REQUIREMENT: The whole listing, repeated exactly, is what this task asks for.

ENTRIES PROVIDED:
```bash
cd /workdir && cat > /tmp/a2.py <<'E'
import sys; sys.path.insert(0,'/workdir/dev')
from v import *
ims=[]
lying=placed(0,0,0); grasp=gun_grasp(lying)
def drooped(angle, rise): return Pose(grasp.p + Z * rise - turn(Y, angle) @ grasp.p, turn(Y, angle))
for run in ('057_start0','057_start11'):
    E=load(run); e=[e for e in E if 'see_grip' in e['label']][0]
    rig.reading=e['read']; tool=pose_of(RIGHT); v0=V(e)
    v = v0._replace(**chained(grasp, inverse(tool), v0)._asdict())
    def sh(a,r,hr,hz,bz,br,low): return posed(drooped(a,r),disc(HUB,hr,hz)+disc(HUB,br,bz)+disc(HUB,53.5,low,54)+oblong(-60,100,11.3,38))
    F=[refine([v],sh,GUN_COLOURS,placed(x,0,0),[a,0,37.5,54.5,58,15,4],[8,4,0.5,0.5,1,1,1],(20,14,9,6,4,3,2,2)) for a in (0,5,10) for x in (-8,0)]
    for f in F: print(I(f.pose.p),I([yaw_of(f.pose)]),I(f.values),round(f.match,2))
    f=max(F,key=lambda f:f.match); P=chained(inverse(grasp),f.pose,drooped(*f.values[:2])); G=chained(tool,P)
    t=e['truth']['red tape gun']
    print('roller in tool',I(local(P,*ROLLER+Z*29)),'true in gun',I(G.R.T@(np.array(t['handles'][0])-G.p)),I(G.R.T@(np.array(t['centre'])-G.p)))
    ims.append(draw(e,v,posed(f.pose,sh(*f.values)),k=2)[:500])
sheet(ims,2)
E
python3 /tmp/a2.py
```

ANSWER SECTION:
```bash
cd /workdir && cat > /tmp/a2.py <<'E'
import sys; sys.path.insert(0,'/workdir/dev')
from v import *
ims=[]
lying=placed(0,0,0); grasp=gun_grasp(lying)
def drooped(angle, rise): return Pose(grasp.p + Z * rise - turn(Y, angle) @ grasp.p, turn(Y, angle))
for run in ('057_start0','057_start11'):
    E=load(run); e=[e for e in E if 'see_grip' in e['label']][0]
    rig.reading=e['read']; tool=pose_of(RIGHT); v0=V(e)
    v = v0._replace(**chained(grasp, inverse(tool), v0)._asdict())
    def sh(a,r,hr,hz,bz,br,low): return posed(drooped(a,r),disc(HUB,hr,hz)+disc(HUB,br,bz)+disc(HUB,53.5,low,54)+oblong(-60,100,11.3,38))
    F=[refine([v],sh,GUN_COLOURS,placed(x,0,0),[a,0,37.5,54.5,58,15,4],[8,4,0.5,0.5,1,1,1],(20,14,9,6,4,3,2,2)) for a in (0,5,10) for x in (-8,0)]
    for f in F: print(I(f.pose.p),I([yaw_of(f.pose)]),I(f.values),round(f.match,2))
    f=max(F,key=lambda f:f.match); P=chained(inverse(grasp),f.pose,drooped(*f.values[:2])); G=chained(tool,P)
    t=e['truth']['red tape gun']
    print('roller in tool',I(local(P,*ROLLER+Z*29)),'true in gun',I(G.R.T@(np.array(t['handles'][0])-G.p)),I(G.R.T@(np.array(t['centre'])-G.p)))
    ims.append(draw(e,v,posed(f.pose,sh(*f.values)),k=2)[:500])
sheet(ims,2)
E
python3 /tmp/a2.py
```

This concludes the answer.